The issue, therefore, is not whether there is or should be any censorship of expression by universities. We already know the answer to that question: There is, and there should be in those kinds of extreme cases. I know of no responsible person or organization that would defend the right of a teacher to use the “N” word in calling on or routinely discussing African-American students. The remaining question is whether it is better to leave the decision as to which words in which contexts are prohibited to the after-the-fact discretion of an administrator, or to decide in advance on a list or category of prohibited expressions. In other words, is it more protective of freedom of expression to have a “censorship common law” to be applied on an ad hoc basis by a dean, or to have a “censorship code” debated and agreed upon in advance by the equivalent of the legislative branch of the university—a student or faculty senate or some other representative body.

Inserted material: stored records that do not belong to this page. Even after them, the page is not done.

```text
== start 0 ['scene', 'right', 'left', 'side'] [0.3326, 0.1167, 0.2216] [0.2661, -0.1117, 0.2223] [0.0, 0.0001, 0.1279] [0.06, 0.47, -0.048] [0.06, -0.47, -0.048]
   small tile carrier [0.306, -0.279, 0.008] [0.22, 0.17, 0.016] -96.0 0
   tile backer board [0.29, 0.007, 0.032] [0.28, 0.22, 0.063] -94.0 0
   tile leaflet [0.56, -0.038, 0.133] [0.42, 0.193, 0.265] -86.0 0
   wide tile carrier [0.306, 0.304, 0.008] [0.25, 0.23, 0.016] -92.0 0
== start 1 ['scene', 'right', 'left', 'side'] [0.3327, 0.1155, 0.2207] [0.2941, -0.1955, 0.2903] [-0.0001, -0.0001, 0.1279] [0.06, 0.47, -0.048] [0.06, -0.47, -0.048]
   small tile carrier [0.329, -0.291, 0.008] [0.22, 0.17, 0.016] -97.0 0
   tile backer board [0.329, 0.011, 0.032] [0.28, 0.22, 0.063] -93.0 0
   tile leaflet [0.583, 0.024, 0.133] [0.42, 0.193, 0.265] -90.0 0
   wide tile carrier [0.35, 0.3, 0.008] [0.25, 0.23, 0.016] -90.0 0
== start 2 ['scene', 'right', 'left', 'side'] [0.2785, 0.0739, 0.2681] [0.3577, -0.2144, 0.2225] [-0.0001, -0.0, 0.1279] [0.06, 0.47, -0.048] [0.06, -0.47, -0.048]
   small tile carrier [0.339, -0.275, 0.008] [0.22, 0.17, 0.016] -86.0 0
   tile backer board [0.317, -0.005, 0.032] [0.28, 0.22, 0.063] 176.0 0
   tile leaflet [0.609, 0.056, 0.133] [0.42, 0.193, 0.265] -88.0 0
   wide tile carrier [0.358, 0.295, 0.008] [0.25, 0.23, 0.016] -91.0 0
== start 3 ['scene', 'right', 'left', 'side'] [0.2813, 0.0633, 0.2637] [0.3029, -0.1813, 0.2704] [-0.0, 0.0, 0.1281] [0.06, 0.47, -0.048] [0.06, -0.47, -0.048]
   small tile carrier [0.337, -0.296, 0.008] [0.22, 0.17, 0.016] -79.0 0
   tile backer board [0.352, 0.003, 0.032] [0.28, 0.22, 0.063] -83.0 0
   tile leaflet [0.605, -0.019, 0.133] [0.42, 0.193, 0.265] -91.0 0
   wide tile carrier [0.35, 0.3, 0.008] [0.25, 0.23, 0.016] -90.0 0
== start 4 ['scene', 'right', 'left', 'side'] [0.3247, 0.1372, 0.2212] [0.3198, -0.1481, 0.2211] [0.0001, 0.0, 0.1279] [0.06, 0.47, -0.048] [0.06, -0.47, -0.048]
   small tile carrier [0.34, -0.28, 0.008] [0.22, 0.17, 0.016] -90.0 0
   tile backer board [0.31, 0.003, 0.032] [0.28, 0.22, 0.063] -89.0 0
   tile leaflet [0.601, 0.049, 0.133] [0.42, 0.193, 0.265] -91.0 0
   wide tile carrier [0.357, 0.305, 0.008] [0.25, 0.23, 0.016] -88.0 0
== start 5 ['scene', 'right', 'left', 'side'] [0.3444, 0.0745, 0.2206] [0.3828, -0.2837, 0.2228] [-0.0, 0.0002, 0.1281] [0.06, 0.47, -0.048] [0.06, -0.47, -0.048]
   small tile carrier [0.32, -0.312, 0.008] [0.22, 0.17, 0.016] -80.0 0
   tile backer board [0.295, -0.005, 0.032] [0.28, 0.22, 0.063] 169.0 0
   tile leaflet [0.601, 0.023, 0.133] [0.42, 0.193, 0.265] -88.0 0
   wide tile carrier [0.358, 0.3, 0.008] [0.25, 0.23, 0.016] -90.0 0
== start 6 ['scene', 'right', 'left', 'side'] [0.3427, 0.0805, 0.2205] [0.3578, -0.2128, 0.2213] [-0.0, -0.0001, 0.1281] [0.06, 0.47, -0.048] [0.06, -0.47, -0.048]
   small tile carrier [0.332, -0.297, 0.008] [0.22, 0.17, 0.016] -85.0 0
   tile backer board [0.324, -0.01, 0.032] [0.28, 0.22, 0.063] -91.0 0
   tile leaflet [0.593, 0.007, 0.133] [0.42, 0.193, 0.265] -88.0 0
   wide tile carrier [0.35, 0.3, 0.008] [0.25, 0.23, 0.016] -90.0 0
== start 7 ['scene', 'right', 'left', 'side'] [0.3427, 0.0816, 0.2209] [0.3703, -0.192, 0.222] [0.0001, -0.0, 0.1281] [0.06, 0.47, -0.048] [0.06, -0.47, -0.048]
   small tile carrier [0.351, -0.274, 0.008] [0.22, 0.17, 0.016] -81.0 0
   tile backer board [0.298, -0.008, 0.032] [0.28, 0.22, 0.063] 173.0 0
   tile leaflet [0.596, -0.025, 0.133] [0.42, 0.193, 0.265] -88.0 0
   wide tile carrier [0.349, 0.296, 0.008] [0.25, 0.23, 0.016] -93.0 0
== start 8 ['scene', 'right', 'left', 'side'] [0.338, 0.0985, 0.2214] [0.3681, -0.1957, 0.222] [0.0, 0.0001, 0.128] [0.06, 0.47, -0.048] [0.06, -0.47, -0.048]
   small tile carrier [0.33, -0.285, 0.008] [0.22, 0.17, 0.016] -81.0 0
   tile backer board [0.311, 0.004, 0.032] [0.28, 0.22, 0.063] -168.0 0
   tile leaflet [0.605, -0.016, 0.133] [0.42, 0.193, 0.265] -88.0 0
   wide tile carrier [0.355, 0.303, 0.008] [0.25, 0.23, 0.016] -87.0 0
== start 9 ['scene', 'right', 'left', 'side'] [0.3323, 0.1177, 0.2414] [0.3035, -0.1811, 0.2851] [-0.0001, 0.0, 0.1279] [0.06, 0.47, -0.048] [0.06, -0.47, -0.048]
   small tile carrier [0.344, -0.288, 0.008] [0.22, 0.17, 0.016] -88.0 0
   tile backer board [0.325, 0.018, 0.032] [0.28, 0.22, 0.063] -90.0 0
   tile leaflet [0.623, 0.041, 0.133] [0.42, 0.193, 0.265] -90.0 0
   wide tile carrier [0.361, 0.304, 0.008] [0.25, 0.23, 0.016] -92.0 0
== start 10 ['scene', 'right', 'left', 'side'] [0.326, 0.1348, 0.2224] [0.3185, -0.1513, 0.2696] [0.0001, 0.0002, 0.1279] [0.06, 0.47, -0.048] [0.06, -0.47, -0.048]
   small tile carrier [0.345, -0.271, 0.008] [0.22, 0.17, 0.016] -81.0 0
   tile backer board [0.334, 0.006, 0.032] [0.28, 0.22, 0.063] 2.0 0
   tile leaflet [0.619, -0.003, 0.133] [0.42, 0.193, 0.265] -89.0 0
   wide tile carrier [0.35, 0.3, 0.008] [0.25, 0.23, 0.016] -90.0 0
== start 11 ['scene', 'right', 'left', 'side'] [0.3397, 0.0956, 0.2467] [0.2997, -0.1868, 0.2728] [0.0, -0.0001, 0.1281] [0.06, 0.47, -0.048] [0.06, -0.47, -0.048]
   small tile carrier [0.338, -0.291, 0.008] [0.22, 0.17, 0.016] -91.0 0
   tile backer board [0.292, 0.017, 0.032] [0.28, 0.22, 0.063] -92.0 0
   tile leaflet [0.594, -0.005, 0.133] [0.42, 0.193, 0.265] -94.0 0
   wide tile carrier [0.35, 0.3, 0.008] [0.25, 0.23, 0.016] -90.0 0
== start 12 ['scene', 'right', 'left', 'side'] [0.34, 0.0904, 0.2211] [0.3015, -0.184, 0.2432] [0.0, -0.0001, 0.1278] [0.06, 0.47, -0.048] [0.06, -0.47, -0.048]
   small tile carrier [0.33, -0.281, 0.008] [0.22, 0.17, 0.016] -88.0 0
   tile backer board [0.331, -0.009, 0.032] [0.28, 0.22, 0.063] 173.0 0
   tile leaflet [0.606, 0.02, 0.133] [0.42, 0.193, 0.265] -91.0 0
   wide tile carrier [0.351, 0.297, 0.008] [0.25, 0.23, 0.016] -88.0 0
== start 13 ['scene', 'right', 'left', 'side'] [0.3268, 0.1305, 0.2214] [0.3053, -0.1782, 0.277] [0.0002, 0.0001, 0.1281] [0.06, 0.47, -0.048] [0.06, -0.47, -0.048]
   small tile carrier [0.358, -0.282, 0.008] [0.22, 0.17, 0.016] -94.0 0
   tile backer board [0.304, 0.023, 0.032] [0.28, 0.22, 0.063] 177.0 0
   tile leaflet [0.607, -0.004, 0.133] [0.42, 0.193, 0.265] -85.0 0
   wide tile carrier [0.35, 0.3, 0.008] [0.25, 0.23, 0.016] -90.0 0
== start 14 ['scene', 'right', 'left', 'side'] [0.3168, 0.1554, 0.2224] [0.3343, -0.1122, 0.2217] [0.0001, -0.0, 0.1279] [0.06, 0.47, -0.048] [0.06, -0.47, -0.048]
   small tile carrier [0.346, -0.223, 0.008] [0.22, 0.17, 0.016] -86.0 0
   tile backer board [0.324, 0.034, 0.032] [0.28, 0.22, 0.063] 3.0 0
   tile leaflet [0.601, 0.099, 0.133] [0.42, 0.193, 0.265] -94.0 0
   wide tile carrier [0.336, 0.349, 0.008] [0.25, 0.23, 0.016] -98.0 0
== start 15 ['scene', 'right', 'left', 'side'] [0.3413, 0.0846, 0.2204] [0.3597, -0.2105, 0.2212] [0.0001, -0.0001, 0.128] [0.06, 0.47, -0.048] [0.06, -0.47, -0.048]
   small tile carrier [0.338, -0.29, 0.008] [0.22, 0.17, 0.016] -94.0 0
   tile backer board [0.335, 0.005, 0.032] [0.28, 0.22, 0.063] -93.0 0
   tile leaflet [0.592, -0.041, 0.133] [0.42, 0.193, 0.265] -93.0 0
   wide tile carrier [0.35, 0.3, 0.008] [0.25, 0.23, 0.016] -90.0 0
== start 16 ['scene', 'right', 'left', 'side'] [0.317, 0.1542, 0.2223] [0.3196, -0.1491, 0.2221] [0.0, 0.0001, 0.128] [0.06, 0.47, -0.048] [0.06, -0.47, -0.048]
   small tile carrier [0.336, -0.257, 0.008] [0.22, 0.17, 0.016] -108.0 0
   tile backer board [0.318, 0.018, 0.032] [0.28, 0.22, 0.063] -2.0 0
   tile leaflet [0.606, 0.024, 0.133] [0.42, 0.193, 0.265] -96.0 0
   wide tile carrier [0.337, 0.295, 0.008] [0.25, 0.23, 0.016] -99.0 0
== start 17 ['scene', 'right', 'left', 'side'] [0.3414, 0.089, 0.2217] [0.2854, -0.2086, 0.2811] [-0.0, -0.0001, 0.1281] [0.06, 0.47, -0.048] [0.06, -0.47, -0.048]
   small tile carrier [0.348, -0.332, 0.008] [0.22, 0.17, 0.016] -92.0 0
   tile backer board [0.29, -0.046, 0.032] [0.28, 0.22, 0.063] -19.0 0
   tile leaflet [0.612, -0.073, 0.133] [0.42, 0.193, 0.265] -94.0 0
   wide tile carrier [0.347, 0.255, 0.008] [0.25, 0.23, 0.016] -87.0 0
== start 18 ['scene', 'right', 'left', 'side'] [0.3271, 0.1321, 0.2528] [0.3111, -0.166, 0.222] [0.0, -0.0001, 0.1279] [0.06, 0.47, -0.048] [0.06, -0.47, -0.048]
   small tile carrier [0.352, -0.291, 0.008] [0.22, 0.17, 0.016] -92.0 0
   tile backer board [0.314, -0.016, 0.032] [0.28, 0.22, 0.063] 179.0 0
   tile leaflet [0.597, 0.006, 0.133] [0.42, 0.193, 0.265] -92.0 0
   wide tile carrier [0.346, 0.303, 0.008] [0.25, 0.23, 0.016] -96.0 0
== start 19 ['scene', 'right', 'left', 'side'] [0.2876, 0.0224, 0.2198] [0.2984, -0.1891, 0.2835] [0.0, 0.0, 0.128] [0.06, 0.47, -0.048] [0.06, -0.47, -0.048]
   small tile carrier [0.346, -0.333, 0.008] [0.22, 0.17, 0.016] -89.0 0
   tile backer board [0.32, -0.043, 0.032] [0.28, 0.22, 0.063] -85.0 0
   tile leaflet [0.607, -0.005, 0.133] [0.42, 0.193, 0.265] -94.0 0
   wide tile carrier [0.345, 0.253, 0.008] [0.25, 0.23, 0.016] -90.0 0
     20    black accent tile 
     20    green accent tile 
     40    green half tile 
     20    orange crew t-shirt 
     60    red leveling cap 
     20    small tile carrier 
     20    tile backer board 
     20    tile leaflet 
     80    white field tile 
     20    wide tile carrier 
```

I favor a narrow code over a potentially broad common law, because it provides advanced fair warning and an opportunity to challenge its provisions before they are enforced. (That’s why I also favor a narrow code criminalizing the publication of only the most dangerous state secrets.)
T
his controversial view regarding speech is paralleled, in some respect, by my equally controversial view regarding “torture warrants.” I am opposed to both censorship and torture, but I realize that both will be employed in extreme cases (in response to the use of the “N” word in the speech context, or in response to ticking-bomb terrorism with regard to torture). I prefer explicit and narrow limitations, with advance notice, visibility in both contexts, because they promote clarity and democratic accountability.33
Several years ago, there was an ugly racial incident at Harvard Law School that led to a campaign by some student groups for censorship of offensive speech. The dean appointed a committee to recommend an approach to this delicate problem. He put me on it because of my support for freedom of speech. My fellow committee members were surprised therefore when I proposed that we try to draft a speech code.
“I thought you were against censorship,” one of the libertarian student members said in frustration.
“I am,” I replied. “That’s why I want a code. I don’t trust the dean—or anyone else—to decide which speech should be prohibited.”
“No speech should be prohibited,” the student replied.
I then gave my examples of the professor and the “N” word.
“That’s different,” the student insisted.
“Then let’s try to codify exactly what else may be ‘different,’ ” I responded.
The committee spent more than a year trying to design a code of prohibited expressions. But we could not agree. The “N” word itself could not be prohibited because a black professor had written a brilliant book entitled Nigger: The Strange Career of a Troublesome Word.34 We tried to define the circumstances under which the “N” word could and could not be used. One person suggested that the “N” word could be used by blacks but not whites. Another suggested it could be used in a book but not in oral discussion. A third said it could be used as part of an academic discussion, but not directed at a particular individual. We couldn’t agree on this or other disputed expressions, such as opinions regarding negative characteristics associated with particular groups.